On Tuesday, 8 July 2025 at 18:11:27 UTC, Matthew wrote:
Hi,
I'm writing a program where I'm trying to decode DTMF tones. I
already completed the wave file decoder and I know I'm supposed
to use an FFT to transform the samples from time domain to
frequency domain but I'm stuck on determining which of the DTMF
frequencies are present.
Consider the following, the input is the sound wave samples as
an array of floats between -1 and +1.
```D
void decode_sound(float[] samples)
{
import std.numeric;
import std.math;
import std.complex;
import std.algorithm;
size_t fft_size = 4096;
auto f = new Fft(fft_size);
foreach(ch; samples.chunks(fft_size))
{
auto res = f.fft(ch);
// res is an array of 4096 complex numbers
}
}
```
I can't figure out how the 4096 results of the FFT relate to
the frequencies in the input.
I tried taking the magnitude of each element, I tried taking
just the real or imaginary parts. I plotted them but the graph
doesn't look how I'm expecting.
What do the 4096 resulting complex numbers represent?

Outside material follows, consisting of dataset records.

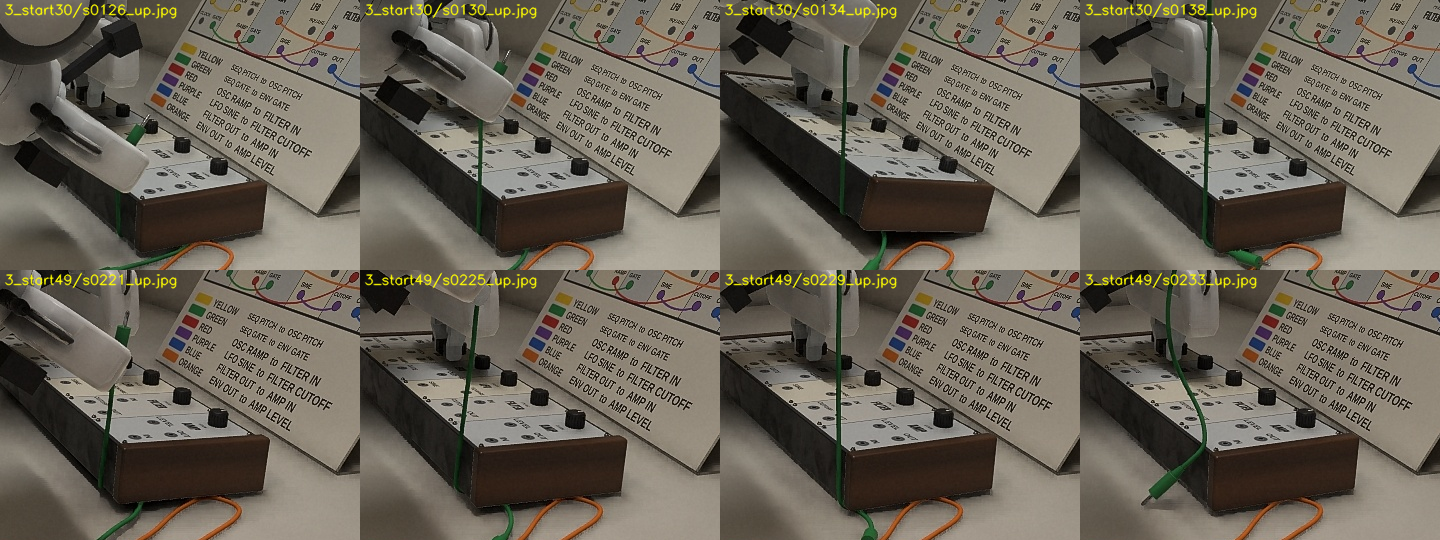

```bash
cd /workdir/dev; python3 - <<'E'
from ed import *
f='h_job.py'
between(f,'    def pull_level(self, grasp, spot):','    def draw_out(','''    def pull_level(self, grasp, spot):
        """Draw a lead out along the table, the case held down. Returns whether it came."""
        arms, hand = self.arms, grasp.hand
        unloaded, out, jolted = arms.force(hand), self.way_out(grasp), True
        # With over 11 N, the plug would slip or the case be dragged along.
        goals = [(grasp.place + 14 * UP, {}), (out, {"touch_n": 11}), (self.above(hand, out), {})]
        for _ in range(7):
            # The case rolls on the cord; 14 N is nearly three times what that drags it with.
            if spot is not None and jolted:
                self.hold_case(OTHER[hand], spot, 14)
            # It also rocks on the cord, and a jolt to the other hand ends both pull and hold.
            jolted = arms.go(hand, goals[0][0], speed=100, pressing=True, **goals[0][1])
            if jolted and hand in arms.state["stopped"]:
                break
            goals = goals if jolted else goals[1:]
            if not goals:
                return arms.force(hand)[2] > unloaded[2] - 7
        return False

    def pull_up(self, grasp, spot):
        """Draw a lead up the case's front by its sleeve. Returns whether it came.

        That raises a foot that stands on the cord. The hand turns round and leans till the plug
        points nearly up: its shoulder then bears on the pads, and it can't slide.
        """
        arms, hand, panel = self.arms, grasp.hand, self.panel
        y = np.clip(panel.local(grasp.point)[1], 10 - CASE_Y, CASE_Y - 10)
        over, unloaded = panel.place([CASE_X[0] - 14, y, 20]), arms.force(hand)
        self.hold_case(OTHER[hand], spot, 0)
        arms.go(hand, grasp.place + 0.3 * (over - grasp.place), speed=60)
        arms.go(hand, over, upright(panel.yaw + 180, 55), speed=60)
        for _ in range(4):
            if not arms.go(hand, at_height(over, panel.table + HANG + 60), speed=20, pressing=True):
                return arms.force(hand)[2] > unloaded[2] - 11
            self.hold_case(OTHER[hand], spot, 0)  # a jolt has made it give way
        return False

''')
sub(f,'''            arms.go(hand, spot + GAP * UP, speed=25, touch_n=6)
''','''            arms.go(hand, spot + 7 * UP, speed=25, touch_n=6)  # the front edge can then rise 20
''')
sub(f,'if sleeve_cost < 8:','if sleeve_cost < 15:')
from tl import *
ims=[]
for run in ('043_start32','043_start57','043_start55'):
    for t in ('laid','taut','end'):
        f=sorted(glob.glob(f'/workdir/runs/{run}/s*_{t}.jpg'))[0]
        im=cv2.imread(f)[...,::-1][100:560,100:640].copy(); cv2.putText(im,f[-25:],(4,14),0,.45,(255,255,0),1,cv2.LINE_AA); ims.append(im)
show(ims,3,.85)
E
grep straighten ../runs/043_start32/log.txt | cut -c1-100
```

How should I use the result to check whether the 1209Hz,
1336Hz, 1477Hz, or 1633Hz tones are present in that part of the
sound?
Thanks,
Matthew
I have not been doing DSP stuff since [2018]. I am not sure how
DTMF is similar to a regular sound signal, but I remember a few
things from sound signals. The FFT result is symmetrical, so you
probably only need to take the first 2048 of 4096. A Spectrogram
would be useful to visualize the components [2]. If this is not
the issue, sorry and please ignore this.
1: https://en.wikipedia.org/wiki/Spectrogram
2:
https://medium.com/@adler7210/manually-decoding-dtmf-through-spectrogram-562e4b0b99c3
2018: Kurtulmuş, F., Öztüfekçi, S., & Kavdır, İ. (2018).
Classification of chestnuts according to moisture levels using
impact sound analysis and machine learning. Journal of Food
Measurement and Characterization, 12(4), 2819-2834.